Ucapan ‘Umar radhiyallahu ‘anhu “Sebaik-baik bid’ah adalah ini”, beliau maksud bid’ah secara bahasa karena beliau yang pertama kali menghidupkan sunnah ini setelah Nabi shollallahu ‘alaihi wa ‘ala alihi wa sallam memberikan dasar tuntunannya pada masa hidupnya. Wallahu A’lam.
Berkata Syaikh Al-Albany dalam Qiyamu Ramadhan hal. 21-22 : “Dan disyari’atkan bagi para perempuan untuk menghadirinya (Jama’ah Tarawih,-pent.) sebagaimana dalam hadits Abu Dzar
yang berlalu, dan telah tsabit (tetap, syah) dari ‘Umar bahwa tatkala beliau mengumpulkan manusia untuk Qiyam maka beliau menjadikan Ubay bin Ka’ab untuk laki-laki dan Sulaiman bin
Abi Hatsmah untuk para perempuan. Dari ‘Arfajah Ats-Tsaqofy, beliau berkata : “Adalah ‘Ali bin Abi Tholib memerintah manusia untuk melakukan Qiyam bulan Ramadhan dan beliau menjadikan
untuk laki-laki seorang imam dan untuk perempuan seorang imam. Berkata (‘Arfajah) : “Saya adalah imam para perempuan”.

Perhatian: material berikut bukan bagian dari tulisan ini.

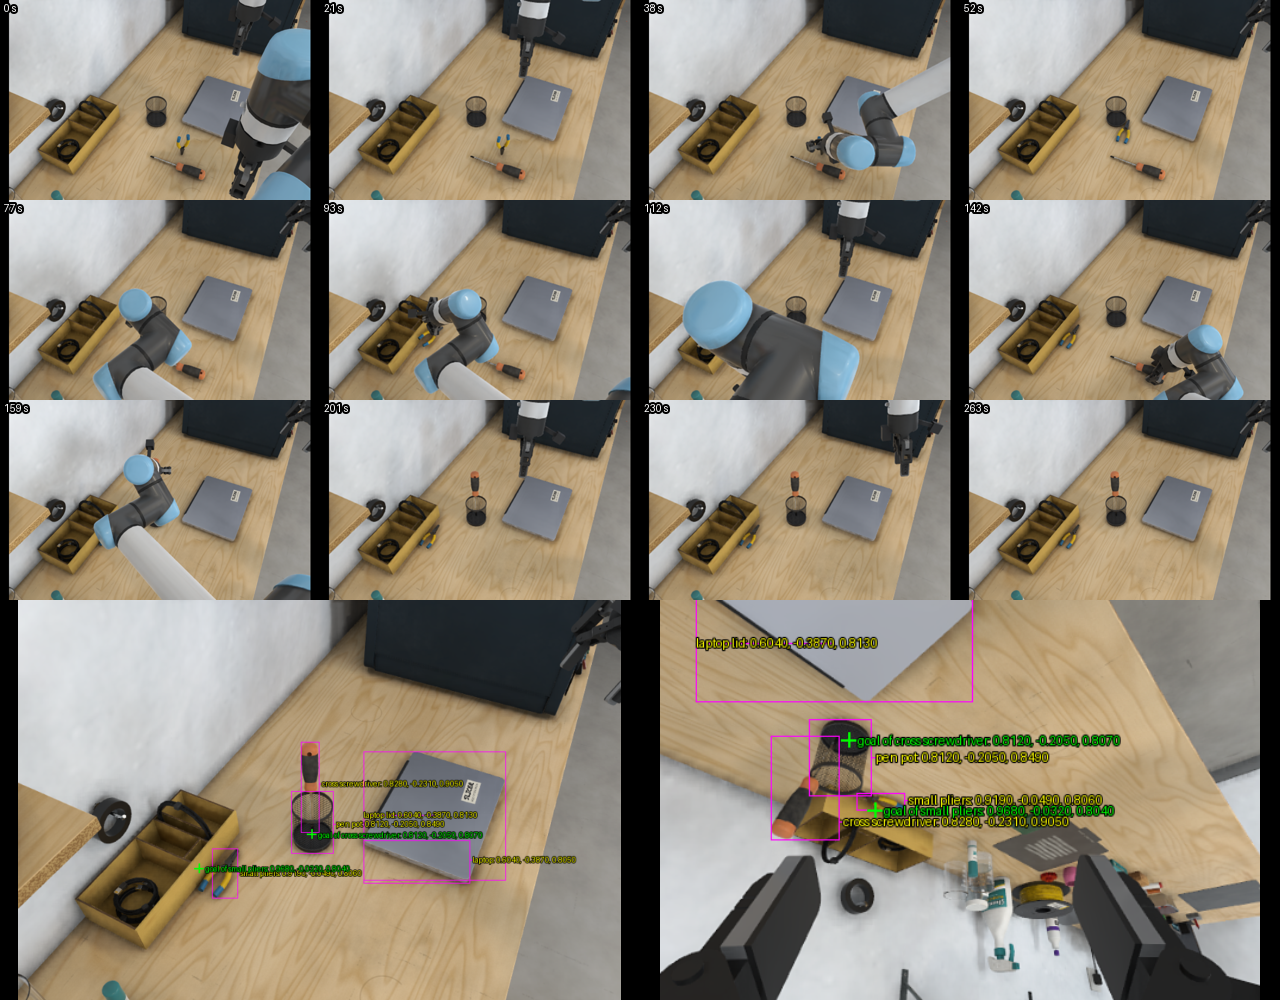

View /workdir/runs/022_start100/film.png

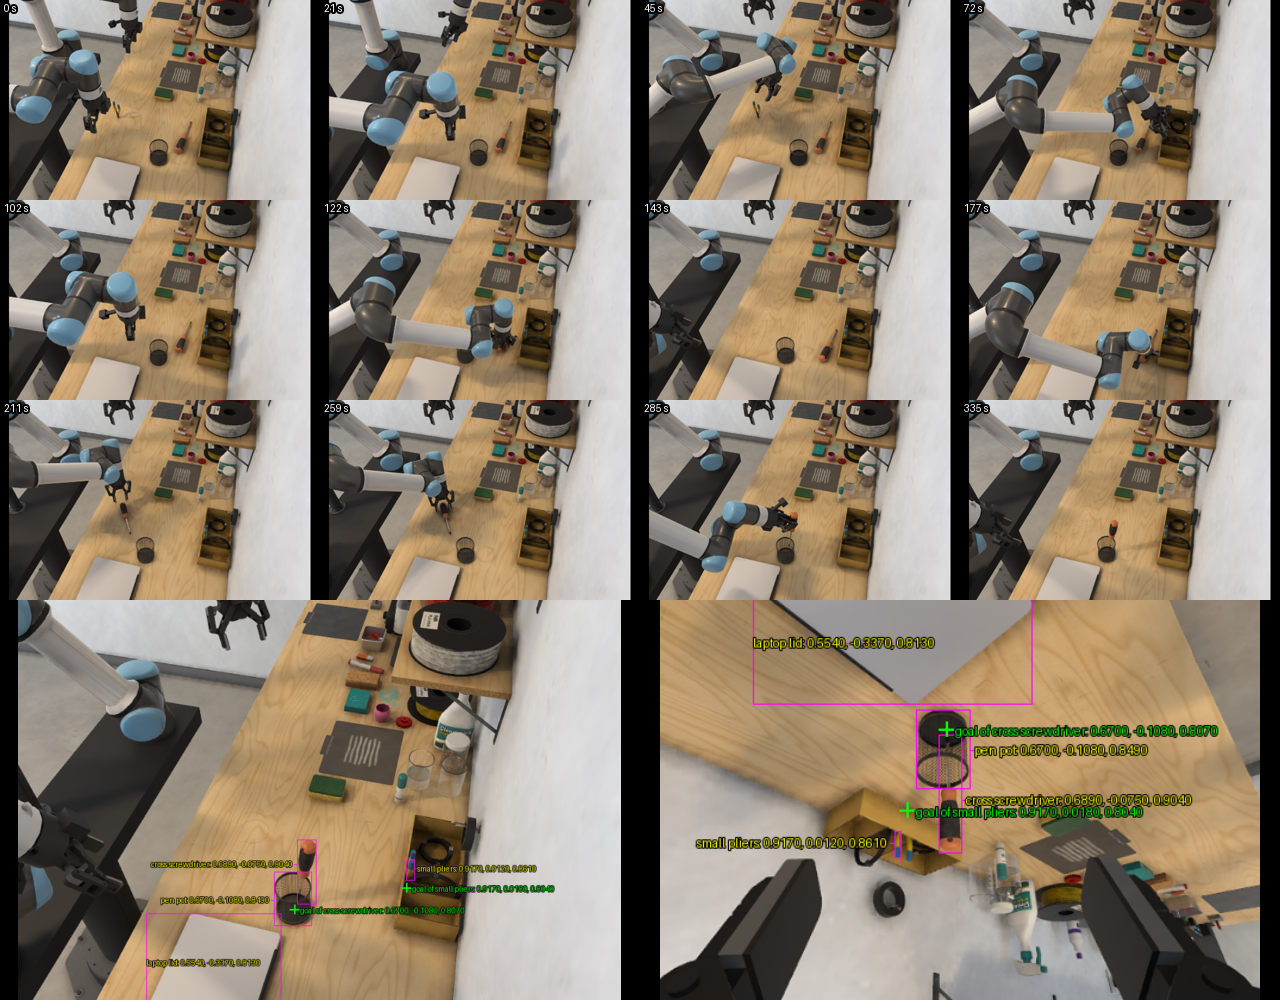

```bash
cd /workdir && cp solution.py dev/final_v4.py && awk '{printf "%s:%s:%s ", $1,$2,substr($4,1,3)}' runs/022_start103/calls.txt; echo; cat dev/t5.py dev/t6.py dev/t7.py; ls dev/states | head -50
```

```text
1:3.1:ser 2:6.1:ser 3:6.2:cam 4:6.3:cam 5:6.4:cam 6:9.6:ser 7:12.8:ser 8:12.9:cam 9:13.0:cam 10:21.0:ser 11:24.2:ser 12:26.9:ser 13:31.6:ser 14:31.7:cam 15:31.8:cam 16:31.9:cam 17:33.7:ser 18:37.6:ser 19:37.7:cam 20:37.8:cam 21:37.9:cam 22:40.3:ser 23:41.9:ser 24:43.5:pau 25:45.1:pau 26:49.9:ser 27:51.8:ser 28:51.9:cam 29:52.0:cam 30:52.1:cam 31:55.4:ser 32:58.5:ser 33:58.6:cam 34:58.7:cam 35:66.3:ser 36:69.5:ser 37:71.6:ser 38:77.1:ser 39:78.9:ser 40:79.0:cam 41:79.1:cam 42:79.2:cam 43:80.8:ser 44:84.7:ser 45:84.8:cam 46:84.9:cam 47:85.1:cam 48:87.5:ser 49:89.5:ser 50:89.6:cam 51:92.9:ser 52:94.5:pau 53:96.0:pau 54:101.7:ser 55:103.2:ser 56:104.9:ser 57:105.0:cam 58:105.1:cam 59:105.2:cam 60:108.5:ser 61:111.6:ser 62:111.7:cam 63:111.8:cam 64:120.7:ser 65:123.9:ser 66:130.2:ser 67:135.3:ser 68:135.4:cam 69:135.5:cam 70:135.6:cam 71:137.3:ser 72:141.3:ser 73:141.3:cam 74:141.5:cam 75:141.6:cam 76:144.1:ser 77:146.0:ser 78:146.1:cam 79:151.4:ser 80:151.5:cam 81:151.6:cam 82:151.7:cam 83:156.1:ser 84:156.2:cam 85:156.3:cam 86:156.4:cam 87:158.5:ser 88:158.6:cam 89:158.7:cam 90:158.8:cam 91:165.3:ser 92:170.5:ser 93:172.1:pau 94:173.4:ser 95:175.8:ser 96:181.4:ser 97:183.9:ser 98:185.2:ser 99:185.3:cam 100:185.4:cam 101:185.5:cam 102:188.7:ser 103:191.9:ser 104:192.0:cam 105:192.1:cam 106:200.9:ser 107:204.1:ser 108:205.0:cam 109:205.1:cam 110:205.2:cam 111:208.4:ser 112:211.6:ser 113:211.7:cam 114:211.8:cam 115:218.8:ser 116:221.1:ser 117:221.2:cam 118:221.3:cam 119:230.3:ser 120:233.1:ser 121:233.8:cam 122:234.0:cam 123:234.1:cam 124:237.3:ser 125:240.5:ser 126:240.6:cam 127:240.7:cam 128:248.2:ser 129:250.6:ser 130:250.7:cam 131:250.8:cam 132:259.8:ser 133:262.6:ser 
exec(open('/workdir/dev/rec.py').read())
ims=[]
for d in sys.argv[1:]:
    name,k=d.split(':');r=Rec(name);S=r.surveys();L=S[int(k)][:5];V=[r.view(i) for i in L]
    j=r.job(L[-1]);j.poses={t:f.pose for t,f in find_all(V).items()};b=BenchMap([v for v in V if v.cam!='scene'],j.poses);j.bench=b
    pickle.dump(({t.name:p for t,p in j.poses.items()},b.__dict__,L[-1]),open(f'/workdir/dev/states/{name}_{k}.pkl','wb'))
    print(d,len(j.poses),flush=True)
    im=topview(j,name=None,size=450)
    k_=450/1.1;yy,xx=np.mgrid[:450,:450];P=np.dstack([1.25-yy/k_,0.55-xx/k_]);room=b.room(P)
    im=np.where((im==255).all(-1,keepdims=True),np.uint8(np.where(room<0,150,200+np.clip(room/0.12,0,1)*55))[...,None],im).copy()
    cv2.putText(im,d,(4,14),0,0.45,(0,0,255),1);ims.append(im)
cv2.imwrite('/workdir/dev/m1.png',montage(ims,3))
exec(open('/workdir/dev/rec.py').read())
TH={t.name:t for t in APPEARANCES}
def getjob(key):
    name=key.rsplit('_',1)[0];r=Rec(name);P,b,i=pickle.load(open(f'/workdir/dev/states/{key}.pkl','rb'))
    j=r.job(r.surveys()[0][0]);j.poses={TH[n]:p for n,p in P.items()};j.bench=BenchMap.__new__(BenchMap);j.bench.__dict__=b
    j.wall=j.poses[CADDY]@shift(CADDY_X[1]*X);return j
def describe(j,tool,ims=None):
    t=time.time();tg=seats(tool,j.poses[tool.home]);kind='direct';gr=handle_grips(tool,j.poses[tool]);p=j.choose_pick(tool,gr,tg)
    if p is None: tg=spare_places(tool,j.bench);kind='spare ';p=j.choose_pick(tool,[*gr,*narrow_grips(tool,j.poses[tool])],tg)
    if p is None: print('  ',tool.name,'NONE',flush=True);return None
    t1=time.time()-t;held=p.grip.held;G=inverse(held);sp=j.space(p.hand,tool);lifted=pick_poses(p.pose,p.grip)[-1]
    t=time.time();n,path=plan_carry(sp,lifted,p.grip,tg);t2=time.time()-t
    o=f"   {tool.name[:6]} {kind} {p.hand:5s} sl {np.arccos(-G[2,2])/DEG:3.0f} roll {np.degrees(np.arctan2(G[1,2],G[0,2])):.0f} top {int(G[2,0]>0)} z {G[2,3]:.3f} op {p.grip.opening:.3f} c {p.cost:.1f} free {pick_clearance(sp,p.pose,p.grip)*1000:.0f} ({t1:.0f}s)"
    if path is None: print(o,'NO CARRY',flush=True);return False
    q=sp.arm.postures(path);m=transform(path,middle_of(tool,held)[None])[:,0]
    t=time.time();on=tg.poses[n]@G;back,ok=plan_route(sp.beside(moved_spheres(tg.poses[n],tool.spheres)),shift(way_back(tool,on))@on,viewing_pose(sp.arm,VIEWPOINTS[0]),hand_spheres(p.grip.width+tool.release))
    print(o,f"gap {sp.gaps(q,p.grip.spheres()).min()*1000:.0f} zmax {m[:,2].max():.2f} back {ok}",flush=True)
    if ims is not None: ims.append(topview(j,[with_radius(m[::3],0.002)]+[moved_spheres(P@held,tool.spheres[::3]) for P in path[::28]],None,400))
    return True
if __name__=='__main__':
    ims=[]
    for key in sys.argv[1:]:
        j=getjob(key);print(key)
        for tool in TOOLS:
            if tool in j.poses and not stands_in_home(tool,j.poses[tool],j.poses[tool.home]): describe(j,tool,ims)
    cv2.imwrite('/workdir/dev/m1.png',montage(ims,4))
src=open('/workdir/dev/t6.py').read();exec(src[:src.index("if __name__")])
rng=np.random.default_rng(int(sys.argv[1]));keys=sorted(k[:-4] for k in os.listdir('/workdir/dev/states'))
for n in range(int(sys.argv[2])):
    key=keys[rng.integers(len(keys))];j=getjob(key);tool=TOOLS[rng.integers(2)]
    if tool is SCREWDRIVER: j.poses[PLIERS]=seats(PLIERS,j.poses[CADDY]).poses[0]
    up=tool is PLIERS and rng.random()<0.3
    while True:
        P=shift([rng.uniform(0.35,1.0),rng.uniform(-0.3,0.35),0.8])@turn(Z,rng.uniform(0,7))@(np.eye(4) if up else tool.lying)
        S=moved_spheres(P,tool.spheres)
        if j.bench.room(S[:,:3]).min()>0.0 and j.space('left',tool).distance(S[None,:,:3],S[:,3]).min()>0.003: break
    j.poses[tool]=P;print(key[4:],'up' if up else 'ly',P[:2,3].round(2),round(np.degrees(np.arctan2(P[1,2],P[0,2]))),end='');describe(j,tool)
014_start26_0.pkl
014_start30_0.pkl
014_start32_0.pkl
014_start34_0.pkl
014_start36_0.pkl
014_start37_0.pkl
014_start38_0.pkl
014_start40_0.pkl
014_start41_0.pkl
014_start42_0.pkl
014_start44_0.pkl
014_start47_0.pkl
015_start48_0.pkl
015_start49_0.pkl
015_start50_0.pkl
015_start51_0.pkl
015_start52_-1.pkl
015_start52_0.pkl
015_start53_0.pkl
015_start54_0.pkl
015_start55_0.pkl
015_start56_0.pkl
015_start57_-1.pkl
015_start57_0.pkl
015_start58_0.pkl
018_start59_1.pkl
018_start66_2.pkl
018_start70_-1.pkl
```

Saya berkata : Ini keadaannya menurutku bila masjidnya luas sehingga salah satu dari keduanya tidak mengganggu yang lainnya.”
Dan perlu diketahui bahwa syari’at sholat Tarawih ini hanya dilakukan di bulan Ramadhan berdasarkan keterangan ‘Aisyah radhiyallahu ‘anha dalam hadits riwayat Al-Bukhary dan Muslim bahwa pelaksanaan Tarawih secara berjama’ah ini dilakukan oleh beliau di bulan Ramadhan.
Bertolak dari sini, nampaklah kesalahan sebahagian orang yang sering melakukan pelaksanaan Qiyamul Lail secara berjama’ah di luar Ramadhan. Memang Nabi shollallahu ‘alaihi wa ‘ala alihi
wa sallam kadang melakukan Qiyamul Lail secara berjama’ah di rumahnya bersama Ibnu ‘Abbas dan juga pernah bersama Ibnu Mas’ud dan pernah bersama Hudzaifah. Namun beliau tidak melakukan hal tersebut terus menerus dan tidak pula beliau melakukannya di masjid, karena itu siapa yang melakukan Qiyamul Lail secara berjama’ah di luar Ramadhan secara terus menerus atau secara berjama’ah di masjid maka tidak diragukan lagi bahwa hal tersebut tersebut termasuk dari perkara bid’ah yang tercela. Baca keterangan Syaikh Ibnu ‘Utsaimin dalam Asy-Syarh Al-Mumti’ 4/82-83.